Autor: Curt Dombek

Recientemente, compañías con importaciones a EE.UU. han reportando un aumento marcado en las incautaciones de propiedad intelectual en los puertos de EE.UU., dando como resultado mayores perturbaciones en las cadenas de distribución de mercancía. Recientemente se han observado más casos de confiscaciones erróneas. Algunos de estos casos se deben a la dificultad que se presenta al rastrear la autorización de licencias para componentes incorporados en productos que han sido manufacturados en el extranjero.

Lamentablemente, una vez que el proceso de incautación comienza, adquiere una vida propia. Las fechas límites son cortas y los procedimientos para recuperar la mercancía presentan complejidades en cuanto al tiempo de recuperación, la jurisdicción y los requisitos de presentación de documentos. En corto plazo, el costo de responder a una incautación errónea puede exceder al valor del embarque afectado.

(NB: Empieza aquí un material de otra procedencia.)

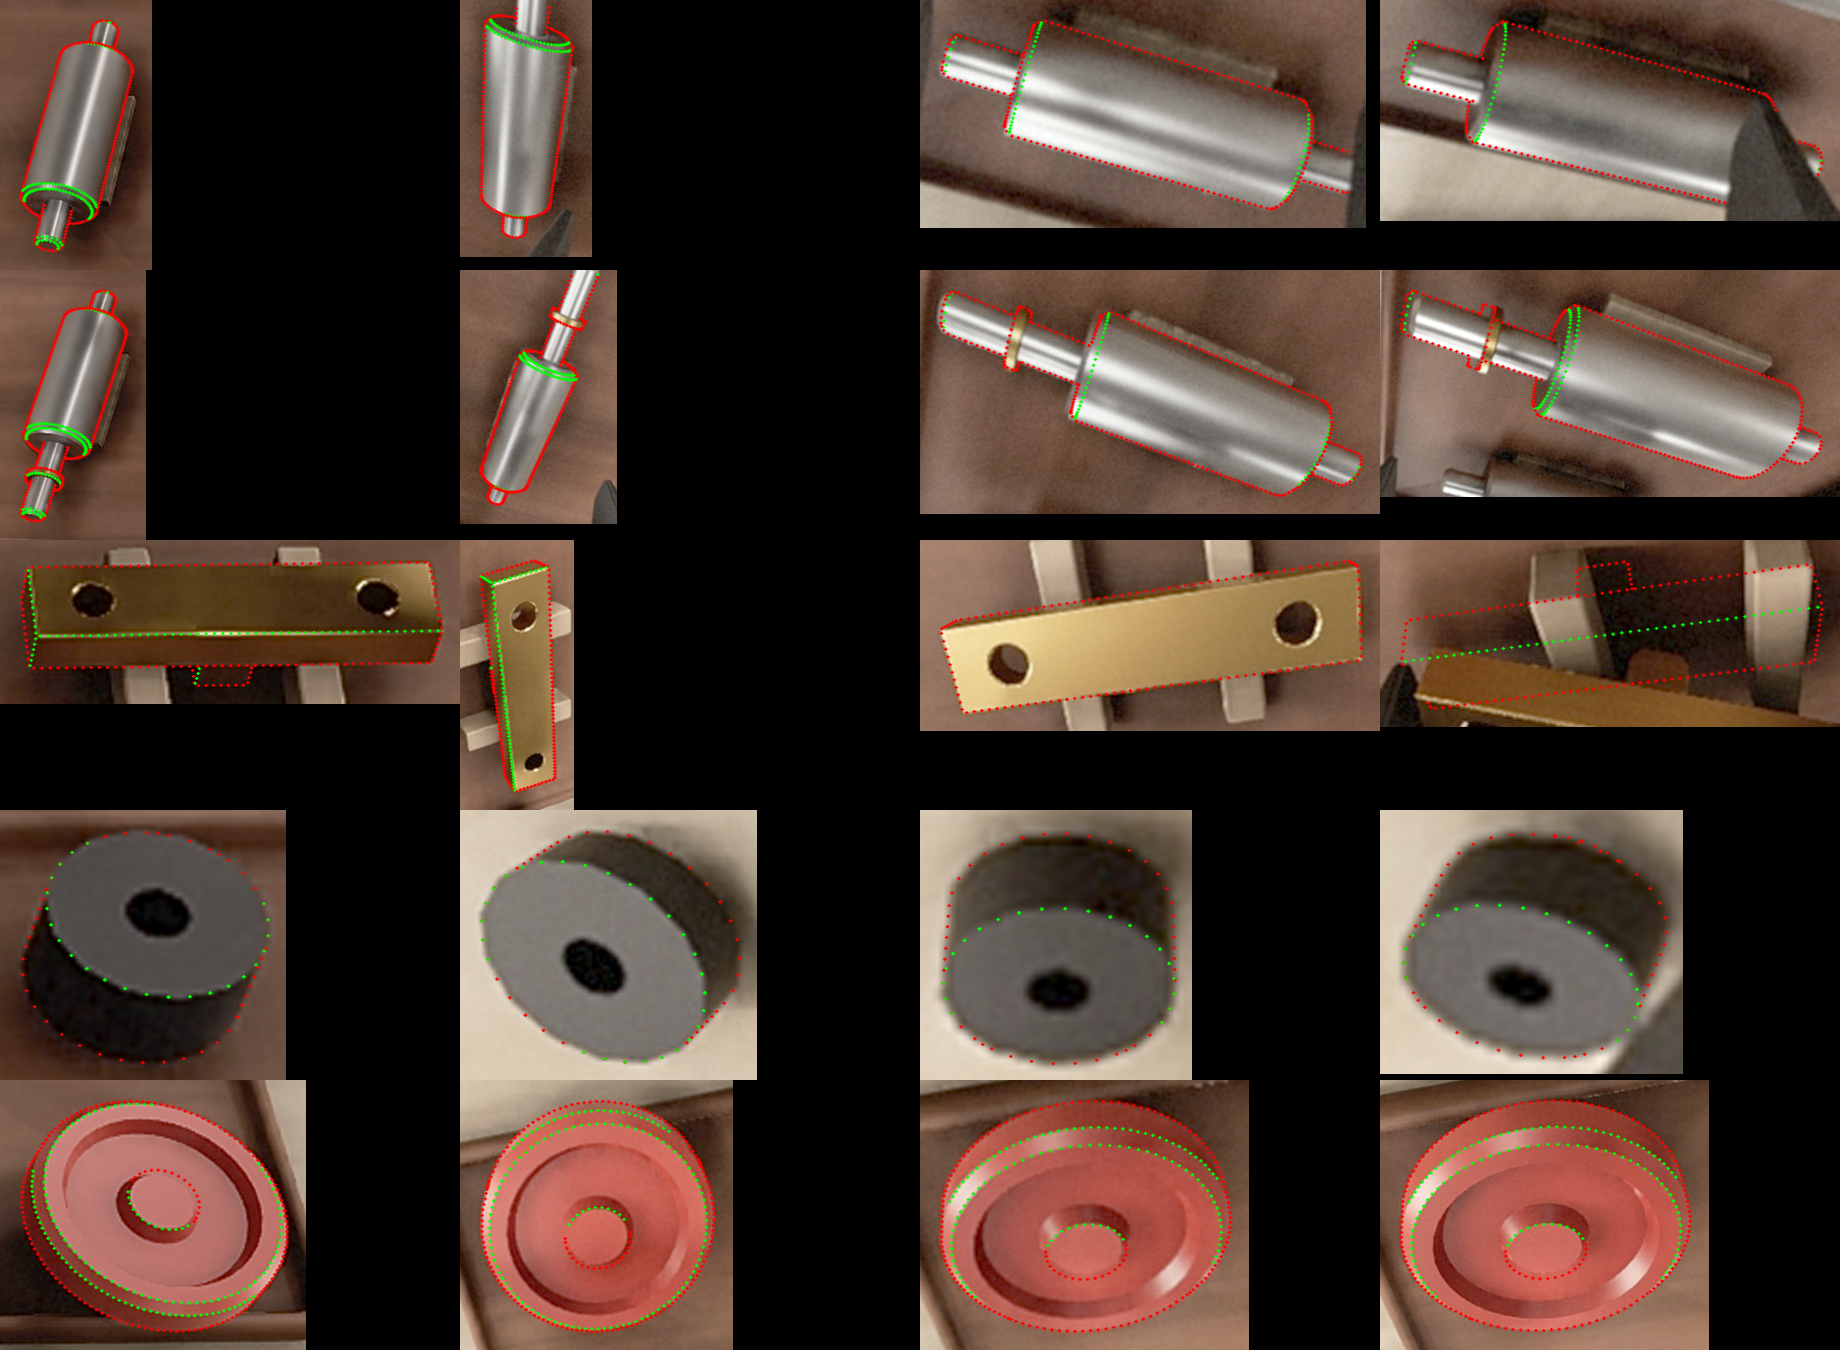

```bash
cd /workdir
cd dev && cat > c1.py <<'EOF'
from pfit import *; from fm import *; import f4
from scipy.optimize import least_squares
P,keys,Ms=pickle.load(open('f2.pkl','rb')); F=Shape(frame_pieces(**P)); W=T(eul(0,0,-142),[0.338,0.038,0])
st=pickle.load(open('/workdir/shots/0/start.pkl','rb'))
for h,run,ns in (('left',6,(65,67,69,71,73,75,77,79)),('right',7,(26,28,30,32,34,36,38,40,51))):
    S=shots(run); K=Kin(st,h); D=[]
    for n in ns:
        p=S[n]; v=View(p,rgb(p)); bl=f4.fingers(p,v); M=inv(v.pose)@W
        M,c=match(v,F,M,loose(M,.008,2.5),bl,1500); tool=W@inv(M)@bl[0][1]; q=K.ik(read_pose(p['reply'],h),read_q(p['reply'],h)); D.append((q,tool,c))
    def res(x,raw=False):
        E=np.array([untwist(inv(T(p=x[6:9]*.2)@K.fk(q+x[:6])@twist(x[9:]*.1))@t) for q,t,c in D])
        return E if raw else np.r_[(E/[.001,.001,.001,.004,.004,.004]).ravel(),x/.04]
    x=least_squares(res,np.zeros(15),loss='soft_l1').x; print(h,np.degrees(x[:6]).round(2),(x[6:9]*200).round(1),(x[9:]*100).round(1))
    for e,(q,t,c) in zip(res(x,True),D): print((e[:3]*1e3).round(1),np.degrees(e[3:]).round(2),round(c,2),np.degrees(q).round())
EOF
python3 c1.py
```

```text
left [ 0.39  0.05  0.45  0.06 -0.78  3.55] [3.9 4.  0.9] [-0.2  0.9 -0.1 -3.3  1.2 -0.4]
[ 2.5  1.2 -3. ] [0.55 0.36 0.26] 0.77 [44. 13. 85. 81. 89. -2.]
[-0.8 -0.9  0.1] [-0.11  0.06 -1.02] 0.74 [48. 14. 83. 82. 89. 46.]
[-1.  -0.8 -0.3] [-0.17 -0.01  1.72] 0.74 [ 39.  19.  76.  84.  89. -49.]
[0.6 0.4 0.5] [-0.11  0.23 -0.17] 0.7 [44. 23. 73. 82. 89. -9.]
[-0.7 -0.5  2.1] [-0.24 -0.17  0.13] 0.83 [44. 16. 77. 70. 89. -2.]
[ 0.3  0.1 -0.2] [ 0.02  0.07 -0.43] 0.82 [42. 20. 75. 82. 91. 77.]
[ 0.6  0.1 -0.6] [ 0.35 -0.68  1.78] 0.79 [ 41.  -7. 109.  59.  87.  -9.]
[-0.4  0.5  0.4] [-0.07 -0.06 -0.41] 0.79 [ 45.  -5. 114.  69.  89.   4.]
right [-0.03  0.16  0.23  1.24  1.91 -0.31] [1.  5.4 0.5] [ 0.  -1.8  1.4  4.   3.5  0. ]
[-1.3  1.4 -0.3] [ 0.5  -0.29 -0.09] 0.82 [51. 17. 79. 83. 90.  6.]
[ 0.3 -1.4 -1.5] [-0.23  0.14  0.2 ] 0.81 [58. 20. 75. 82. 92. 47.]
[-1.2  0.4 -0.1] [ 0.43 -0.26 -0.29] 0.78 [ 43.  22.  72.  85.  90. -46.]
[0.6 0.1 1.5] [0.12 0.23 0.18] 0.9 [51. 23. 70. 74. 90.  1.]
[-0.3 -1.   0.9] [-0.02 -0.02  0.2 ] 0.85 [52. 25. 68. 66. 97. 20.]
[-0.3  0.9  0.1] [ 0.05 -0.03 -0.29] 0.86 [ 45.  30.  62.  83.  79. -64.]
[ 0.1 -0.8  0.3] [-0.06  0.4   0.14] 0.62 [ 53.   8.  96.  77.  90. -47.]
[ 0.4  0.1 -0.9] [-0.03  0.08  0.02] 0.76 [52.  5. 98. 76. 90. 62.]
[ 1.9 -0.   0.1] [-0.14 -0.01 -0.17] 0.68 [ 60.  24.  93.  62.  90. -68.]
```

Nadie duda que es importante que la Aduana de EE.UU. preste cuidadosa atención a las licencias de marcas comerciales contra la entrada de mercancías infractoras para proteger a los propietarios de marcas comerciales. Sin embargo, debido a la complejidad de las cadenas internacionales de distribución de mercancía, existe el riesgo de que se bloqueen transacciones comerciales legítimas cuando las compañías relacionadas y los proveedores autorizados de componentes no son fácilmente reconocidos por el personal de Aduanas de EE.UU.

Este incremento en la actividad hace necesario que las compañías que realizan importaciones a EE.UU. presten mayor atención a las marcas comerciales que sus proveedores utilizan, y que tomen medidas para protegerse. Algunas preguntas que los importadores deberían hacerse incluyen: 

  • ¿De acuerdo a nuestros contratos, a quien le corresponde la responsabilidad de cumplir con las obligaciones para proteger propiedad intelectual y quien lleva el riesgo monetario en caso de problema?
  • ¿Hemos investigado suficientemente a nuestros surtidores y a sus subsurtidores para asegurarnos de que estén cumpliendo con los requisitos legales en cuanto a la importación de materiales y/o obras protegidas por derechos intelectuales?
  • ¿Hemos investigado las licencias de nuestros proveedores extranjeros para asegurarnos de que tengan las licencias requeridas y que dichas licencias correspondan con los nombres usados en los documentos de embarque correspondiendo a nuestras compras?
  • ¿Hemos verificado que las licencias estén registradas correctamente con la Aduana de EE.UU.?
  • Estas preguntas reflejan una manera prudente para reducir el riesgo asociado con las incautaciones de Aduana.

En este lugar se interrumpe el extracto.